Suffering from outside competition, DiDi faces an awkward situation. According to people familiar with the issue, DiDi was mulling over whether it was suitable to speak all the data about disputes claims, criminal crime, and public order case mentioned before out loud in the last minute before DiDI really pressed the button.

From that, DiDi was exposed to the light with another formidable truth meanwhile: DiDi posted 1.9 billion rides and 21 million trips per day in the first half of 2019, as suggested by the dispute claim number and its proportion as of total orders.

DiDi mentioned its average daily rides several times. The latest one was about a peak number of 25 million by DiDi’s president Liu Qing (Jean Liu, 柳青) in 2017. 21 million daily average rides, is not a good sign for the ride-hailing giant. It reflects that the company’s losing momentum in growing rides, which will inevitably impact on the firm’s gross bookings, gross revenues, and bottom line.

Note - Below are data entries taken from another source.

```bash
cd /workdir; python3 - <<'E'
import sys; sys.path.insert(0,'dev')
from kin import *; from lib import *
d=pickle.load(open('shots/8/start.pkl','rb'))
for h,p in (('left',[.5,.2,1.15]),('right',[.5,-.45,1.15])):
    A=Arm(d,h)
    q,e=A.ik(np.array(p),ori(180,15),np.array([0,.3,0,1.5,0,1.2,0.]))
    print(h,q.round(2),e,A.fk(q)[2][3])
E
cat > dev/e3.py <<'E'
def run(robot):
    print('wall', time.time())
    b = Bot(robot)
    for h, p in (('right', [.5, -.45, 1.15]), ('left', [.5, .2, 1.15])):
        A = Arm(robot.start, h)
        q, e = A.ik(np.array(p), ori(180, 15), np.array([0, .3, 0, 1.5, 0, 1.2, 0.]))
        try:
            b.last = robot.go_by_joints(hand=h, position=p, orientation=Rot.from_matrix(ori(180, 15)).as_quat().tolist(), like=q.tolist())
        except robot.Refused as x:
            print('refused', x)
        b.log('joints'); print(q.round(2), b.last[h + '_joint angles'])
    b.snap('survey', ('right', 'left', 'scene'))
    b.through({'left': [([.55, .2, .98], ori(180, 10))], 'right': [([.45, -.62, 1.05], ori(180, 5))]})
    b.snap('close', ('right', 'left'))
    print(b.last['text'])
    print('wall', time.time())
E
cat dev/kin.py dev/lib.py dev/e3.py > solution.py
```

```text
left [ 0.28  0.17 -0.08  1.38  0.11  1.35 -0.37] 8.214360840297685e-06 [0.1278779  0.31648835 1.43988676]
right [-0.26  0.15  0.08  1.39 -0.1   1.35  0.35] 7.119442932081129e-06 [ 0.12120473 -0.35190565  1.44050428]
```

By cutting off 2000 employees (15% of total), the firm decided to focus on its main business, as expressed by Cheng in this Feb’s DiDi monthly meeting. Starting from here, DiDi quit its attempts to break into hospitality & tourism industry. Peru, and Chile, two major locations where the company expands its business directly this year, represent DiDi’s new hope. However, hearing and learning from local consumers can be hard for a foreign company, as Uber was kicked out of the China market by its local competitor DiDi.

At least, there is another story for DiDi to tell its existing investors, which waited years to cash out after its IPO: autonomous driving. DiDi is seeking investment from its largest shareholder Softbank and other potential investors for its autonomous driving business unit’s fundraising, tech media the Information reported on July 1, amid an emerging trend of ride-hailing companies to price the operations. Uber received USD 1 billion of investment by a consortium including Toyota and Saudi Arabia’s sovereign wealth fund, which valued the unit at USD 7.3 billion.